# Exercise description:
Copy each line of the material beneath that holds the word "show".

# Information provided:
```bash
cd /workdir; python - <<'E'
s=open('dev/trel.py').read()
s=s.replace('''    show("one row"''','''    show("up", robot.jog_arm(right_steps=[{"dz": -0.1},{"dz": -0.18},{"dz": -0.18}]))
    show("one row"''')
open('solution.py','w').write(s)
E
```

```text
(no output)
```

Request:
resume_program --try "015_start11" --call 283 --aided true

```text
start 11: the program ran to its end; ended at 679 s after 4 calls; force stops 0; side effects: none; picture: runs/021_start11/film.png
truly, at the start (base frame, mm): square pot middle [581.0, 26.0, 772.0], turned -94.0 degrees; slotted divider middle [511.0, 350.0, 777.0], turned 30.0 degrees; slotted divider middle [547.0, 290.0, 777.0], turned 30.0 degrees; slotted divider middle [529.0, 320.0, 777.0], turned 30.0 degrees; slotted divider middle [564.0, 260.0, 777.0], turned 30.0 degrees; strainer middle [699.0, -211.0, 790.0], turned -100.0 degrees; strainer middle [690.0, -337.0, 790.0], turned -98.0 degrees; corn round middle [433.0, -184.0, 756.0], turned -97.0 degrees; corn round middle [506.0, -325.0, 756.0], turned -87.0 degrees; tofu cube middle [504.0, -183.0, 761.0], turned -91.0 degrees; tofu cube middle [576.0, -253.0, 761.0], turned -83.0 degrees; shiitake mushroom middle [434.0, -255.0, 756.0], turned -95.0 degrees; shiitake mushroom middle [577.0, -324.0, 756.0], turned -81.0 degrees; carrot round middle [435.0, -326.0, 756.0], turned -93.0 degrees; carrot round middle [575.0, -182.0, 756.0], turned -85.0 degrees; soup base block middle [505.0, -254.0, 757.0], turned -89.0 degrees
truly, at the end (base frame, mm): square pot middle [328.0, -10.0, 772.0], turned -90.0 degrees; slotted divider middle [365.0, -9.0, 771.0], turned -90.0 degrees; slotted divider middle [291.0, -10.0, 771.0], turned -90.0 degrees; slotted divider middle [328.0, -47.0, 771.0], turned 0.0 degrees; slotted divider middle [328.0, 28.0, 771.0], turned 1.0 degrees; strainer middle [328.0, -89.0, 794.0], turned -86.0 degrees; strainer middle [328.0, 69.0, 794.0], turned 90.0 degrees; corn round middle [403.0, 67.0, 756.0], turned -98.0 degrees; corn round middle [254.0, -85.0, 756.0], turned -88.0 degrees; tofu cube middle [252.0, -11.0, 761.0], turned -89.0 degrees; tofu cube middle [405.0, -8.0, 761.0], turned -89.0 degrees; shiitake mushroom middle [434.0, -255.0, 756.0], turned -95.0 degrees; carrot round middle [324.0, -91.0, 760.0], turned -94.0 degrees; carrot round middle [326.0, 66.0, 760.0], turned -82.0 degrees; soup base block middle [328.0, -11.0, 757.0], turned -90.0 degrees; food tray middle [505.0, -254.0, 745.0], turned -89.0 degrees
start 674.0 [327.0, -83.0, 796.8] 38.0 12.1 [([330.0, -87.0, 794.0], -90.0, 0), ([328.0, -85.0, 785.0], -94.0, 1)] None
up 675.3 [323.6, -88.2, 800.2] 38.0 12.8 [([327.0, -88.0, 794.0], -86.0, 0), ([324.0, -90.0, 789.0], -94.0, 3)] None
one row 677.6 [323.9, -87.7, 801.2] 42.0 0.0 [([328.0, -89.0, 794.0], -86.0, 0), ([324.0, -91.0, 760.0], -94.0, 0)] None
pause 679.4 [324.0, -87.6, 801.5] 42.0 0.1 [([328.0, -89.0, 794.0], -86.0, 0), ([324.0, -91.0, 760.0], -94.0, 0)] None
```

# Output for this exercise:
s=s.replace('''    show("one row"''','''    show("up", robot.jog_arm(right_steps=[{"dz": -0.1},{"dz": -0.18},{"dz": -0.18}]))
    show("one row"''')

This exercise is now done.